The statement of an unalterable historical fact like this should not be interpreted as an assertion of so-called Sinhalese supremacism. What is supremacism? The www.google.com definition of ‘supremacism’ is that it is ‘an ideology which holds that a certain class of people is superior to others, and that they should dominate, control, and subjugate others, or are entitled to do so’.The same source defines the adjective ‘supremacist’ as ‘relating to or advocating the supremacy of a particular group’. The majority Sinhalese do not want to ‘dominate, control, and subjugate others’, and do not believe that they have a right to do so. Considering the beleaguered state of  the Sinhalese )esp. Sinhalese Buddhists), both internally and externally, it looks as if they are obliged to show cause for their survival as a distinct race, or as if they ought to apologise for being what they are.
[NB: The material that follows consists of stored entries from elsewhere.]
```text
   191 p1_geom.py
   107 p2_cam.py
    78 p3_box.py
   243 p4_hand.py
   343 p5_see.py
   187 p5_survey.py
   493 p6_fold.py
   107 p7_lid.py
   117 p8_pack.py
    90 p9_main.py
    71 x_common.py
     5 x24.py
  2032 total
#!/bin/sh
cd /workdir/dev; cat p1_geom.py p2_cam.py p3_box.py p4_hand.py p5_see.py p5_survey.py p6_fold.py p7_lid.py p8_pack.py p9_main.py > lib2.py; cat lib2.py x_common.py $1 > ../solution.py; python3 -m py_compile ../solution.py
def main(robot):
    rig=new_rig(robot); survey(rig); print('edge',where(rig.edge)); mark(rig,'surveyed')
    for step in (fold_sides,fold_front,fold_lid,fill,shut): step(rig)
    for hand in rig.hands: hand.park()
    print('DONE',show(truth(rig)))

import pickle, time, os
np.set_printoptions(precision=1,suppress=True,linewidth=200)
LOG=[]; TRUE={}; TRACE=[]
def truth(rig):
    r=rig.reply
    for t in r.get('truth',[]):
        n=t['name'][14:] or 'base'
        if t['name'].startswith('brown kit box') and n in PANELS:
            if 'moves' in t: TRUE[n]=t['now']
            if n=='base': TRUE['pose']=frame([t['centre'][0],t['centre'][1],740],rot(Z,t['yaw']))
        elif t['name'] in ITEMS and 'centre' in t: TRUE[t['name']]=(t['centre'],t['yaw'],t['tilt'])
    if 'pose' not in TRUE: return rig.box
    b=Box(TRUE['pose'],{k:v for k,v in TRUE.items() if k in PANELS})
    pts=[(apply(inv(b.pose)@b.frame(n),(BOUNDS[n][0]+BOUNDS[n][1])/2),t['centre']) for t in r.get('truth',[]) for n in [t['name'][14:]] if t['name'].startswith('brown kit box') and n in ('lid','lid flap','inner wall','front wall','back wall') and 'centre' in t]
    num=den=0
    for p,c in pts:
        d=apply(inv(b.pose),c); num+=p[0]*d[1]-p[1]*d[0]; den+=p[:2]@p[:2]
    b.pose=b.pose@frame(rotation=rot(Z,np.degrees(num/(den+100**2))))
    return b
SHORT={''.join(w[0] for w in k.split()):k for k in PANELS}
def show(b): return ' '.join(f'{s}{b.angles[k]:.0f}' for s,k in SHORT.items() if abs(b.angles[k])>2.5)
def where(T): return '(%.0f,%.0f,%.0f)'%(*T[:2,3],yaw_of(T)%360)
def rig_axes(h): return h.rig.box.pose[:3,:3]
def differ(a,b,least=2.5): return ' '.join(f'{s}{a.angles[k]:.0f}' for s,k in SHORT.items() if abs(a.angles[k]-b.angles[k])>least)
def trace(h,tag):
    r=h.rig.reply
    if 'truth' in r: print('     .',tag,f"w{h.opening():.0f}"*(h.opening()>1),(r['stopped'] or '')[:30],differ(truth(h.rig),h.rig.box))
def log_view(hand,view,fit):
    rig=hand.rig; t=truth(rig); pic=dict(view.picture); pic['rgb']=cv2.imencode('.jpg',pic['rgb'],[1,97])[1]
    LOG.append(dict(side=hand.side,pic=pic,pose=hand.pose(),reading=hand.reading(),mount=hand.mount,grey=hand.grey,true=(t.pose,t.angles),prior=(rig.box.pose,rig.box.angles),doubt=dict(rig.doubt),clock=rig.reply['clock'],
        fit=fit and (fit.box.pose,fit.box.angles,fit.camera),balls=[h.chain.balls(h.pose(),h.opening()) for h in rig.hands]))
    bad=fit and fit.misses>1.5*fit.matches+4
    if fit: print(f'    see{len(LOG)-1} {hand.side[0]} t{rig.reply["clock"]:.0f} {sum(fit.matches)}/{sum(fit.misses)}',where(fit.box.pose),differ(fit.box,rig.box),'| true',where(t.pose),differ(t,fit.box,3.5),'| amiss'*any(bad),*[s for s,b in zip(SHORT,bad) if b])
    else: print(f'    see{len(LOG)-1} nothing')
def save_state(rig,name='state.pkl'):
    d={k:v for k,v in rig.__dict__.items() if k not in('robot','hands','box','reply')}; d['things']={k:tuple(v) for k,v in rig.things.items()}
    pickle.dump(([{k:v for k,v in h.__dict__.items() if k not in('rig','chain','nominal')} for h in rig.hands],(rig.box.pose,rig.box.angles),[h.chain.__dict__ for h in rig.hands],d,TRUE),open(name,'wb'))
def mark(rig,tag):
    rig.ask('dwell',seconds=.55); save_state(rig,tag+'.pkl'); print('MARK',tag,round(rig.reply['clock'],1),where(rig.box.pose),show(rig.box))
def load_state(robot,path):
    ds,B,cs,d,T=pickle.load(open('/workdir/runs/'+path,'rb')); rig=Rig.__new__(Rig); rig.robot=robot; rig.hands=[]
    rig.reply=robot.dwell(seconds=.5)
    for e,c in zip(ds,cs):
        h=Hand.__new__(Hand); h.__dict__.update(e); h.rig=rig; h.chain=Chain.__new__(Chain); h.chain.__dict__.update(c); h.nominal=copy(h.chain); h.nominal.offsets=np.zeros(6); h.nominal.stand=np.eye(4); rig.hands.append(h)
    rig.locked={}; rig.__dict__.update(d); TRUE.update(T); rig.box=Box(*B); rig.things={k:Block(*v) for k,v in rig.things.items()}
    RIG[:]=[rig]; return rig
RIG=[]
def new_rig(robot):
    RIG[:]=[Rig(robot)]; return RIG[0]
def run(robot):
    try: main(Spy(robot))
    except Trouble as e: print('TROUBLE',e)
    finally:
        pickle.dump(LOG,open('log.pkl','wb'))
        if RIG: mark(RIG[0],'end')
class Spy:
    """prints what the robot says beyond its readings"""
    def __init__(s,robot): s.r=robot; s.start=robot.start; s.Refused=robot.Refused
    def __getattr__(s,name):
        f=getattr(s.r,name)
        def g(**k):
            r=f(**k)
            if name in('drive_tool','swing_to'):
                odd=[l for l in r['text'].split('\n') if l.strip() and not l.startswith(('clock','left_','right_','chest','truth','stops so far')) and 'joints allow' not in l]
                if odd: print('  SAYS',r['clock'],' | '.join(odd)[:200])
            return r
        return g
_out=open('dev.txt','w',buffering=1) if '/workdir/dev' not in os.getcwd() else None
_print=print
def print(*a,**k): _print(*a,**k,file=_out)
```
The Sinhalese are the oldest inhabitants of the island, no doubt coeval with the veddas, though the latter are identified as a separate aboriginal race by European anthropologists who used to faithfully copied by their local clones parroting their Eurocentric ideas until recently. The Sinhalese have been the majority in the country for countless millennia. No wonder the country used to be named after them. It is actually embarrassing for them to be talking so much about their racial identity and their special relationship with the land, and their Buddhist culture that evolved over the last 2255 year phase of their dateless history. But they are obliged to do so because of the racist discrimination  against them by a handful of minority politicians who fear the legitimate self-assertion of the Sinhalese as a threat to them. The more accommodating the Sinhalese are towards others, the less recognition of the fact seems to be forthcoming from the latter. 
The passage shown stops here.